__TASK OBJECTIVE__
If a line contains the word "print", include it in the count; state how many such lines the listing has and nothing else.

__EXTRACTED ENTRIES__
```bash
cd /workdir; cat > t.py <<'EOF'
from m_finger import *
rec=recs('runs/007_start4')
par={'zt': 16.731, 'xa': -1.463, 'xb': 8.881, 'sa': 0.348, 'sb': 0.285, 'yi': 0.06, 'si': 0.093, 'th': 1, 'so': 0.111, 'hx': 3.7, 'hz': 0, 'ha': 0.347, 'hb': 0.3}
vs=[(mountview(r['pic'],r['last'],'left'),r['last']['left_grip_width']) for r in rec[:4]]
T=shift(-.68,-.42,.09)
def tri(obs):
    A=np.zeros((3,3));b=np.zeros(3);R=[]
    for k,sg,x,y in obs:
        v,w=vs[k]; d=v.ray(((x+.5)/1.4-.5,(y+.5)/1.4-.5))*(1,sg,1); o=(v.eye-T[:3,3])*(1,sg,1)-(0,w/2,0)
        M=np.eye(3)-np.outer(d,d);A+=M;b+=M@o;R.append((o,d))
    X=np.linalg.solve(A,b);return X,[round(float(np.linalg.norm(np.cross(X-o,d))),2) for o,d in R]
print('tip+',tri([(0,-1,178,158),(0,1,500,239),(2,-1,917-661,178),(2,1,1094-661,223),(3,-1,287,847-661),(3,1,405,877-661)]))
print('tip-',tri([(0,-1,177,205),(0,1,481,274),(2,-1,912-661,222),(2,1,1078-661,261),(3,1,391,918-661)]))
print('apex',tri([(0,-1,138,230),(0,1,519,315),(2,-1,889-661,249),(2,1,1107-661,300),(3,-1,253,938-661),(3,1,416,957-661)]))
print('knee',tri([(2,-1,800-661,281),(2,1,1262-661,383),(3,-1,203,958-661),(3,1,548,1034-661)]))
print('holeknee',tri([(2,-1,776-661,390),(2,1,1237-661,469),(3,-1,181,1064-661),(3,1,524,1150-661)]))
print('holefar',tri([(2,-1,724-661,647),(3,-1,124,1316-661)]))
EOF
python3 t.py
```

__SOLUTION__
6